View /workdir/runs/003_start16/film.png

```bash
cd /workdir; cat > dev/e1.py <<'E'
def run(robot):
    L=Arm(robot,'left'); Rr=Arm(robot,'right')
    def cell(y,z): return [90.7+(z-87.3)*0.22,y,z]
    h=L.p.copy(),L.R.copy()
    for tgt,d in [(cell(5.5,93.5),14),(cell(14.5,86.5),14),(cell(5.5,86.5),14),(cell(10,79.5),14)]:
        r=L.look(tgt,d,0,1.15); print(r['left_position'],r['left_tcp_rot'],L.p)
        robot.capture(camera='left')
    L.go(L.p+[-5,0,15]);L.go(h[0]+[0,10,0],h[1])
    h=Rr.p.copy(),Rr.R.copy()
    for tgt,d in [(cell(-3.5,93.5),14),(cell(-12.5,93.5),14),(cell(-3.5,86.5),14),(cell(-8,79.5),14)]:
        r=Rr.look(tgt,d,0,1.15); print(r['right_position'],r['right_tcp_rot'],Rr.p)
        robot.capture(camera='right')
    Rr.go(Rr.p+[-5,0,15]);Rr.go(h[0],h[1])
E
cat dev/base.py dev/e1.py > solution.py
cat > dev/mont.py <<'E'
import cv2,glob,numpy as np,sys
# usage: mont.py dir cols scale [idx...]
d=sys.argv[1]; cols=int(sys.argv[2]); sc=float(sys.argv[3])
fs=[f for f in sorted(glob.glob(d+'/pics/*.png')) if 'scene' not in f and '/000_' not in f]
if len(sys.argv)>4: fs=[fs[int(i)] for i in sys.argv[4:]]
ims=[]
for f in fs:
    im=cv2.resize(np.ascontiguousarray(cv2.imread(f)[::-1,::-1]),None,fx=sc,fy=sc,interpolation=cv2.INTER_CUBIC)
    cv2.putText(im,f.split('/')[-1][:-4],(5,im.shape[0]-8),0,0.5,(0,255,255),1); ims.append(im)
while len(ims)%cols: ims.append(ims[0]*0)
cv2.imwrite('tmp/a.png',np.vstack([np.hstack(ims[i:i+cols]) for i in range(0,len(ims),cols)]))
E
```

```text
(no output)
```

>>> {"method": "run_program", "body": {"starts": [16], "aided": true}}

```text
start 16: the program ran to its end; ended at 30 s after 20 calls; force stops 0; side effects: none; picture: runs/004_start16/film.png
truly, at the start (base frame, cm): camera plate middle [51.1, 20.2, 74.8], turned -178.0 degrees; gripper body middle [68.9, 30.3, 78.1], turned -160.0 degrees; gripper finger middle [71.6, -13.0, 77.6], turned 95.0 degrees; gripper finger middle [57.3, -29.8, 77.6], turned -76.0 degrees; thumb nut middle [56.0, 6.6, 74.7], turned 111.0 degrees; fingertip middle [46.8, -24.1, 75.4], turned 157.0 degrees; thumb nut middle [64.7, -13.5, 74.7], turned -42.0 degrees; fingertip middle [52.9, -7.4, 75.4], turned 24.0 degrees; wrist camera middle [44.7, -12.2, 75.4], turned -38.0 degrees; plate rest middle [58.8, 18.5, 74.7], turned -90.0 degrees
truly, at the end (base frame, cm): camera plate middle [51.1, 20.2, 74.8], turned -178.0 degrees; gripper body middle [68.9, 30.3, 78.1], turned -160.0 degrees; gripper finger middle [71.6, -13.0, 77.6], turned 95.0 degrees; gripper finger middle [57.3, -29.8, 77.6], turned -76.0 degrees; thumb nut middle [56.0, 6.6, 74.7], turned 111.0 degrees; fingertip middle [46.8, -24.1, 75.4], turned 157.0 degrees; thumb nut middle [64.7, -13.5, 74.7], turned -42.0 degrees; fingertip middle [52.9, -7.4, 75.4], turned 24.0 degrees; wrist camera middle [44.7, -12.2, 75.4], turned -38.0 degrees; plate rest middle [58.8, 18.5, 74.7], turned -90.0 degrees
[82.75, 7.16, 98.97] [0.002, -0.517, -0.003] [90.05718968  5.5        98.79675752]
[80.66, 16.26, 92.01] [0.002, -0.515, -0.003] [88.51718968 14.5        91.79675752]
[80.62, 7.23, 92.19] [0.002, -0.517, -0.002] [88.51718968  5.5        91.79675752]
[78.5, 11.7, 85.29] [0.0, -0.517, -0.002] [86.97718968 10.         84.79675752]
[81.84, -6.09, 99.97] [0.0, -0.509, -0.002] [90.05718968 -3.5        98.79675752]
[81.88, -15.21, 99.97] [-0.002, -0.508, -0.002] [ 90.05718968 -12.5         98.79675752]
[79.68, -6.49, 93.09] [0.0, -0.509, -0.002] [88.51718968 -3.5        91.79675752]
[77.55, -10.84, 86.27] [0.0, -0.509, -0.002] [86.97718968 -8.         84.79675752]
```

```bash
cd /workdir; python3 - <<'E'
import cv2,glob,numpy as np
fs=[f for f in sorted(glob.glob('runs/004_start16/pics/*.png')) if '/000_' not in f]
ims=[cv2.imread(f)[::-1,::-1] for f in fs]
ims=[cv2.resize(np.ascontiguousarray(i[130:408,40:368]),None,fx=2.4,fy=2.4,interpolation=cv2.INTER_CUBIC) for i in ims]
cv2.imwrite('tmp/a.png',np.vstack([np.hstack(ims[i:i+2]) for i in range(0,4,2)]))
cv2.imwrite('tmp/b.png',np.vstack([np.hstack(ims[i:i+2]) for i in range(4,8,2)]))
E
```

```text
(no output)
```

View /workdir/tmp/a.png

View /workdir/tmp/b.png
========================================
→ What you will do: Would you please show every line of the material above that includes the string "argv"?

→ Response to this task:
d=sys.argv[1]; cols=int(sys.argv[2]); sc=float(sys.argv[3])
if len(sys.argv)>4: fs=[fs[int(i)] for i in sys.argv[4:]]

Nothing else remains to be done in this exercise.